法律のいろは

一度取り決めた面会交流の内容が変更されることはあるのでしょうか?

2018年3月4日 更新 

 協議離婚・調停離婚の際などに,子供の親権のほかに面会交流の取り決めをすることがあろうかと思われます。最近は,比較的取り決めをするケースが以前よりは増えた印象があります。柔軟性を持たせるために,概括的な取り決めを最初にして後は子供の成長状況やそれぞれの都合に合わせて運用していくケースが多いように思われます。ただし,運用の仕方によっては父母双方の側に不満が出てくることがありえます。

 

 その際の対応手段は別のコラムでも触れましたが,父母の間で協議をすることや家庭裁判所における手続き(履行勧告等)を使う方法がありえます。不満の種類には,会わせてくれない・取り決め以上に勝手に会いに来ているといったことが大まかに言って考えられます。今回はこのうち,後者の場合を取り上げたいと思います。

 

 取り決め以上に勝手に会いに来た場合,会いにきた側には当然という思いがあるかもしれませんが,取り決めを守ってくれないと感じる側からは大きな不満が出てくる可能性があります。そのことについて父母間で調整がつかない場合には,一度取り決めた面会交流の制限を求める申立(調停で話がつかない場合に審判に移行するケースが多くなるものと思われます)がなされる可能性があります。

 

 話し合いがつかず調停では決着しない場合(対立が大きい場合には,このようになる可能性も相当程度高く存在します)には裁判官の判断である審判が出されることになります。その際にどのような内容の判断がなされるかはケースごとによります。ただし,一度取り決めた内容を変更するというのであれば(特に面会交流を一時期にしても制限をするのであれば),それなりの事情の変更が必要となります。面会交流を制限するというのであれば,親同士の感情的な対立が激化するというだけでなく,子供にとって精神的な負担をもたらすような事情・子供の成長にとって現在の面会交流を避けるべきと考えるだけの事情が必要となってくるものと思われます。実際のところ問題となる,どこまで行けばそのようになるかは,単にルールを守らないというだけではなく,違反による子供への影響等を含めて考えていくことになるでしょうし,ケースごとの事情によるものと思われます。

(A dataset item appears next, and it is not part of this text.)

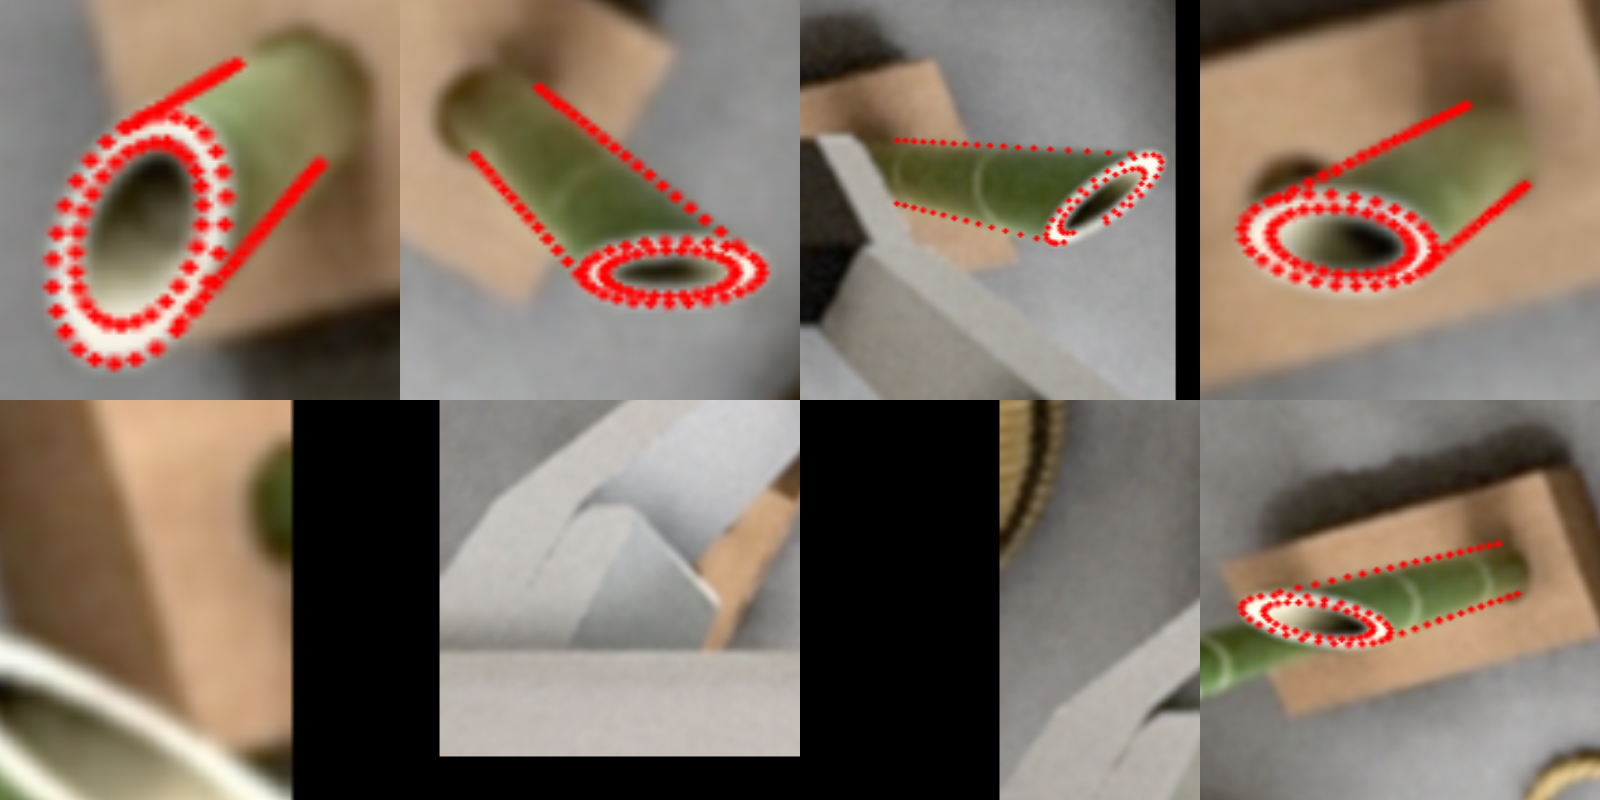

 面会交流の制限も一時的な制限等様々考えられるところです。父母間の感情対立があるものの,父親側に子供の成長への情熱などがある場合からそうした要素のない場合まで様々考えられるところです。父母の感情対立が大きい場合には子供への影響がある場合もありえますし,協議や調停がなかなかうまく進まないことも考えられます。ちなみに,裁判例の中には,認定された事実からは,子供の教育などに熱心な父親が母親側に否定的なようするを見せる・取り決めた条件以外に待ち伏せをするなどしたケースについて,一時期の面会交流の制限を命じたものがあります。

 単なるルール違反や感情面の対立では片づけられず,様々な事情を考えていく難しい話になろうかと思われます。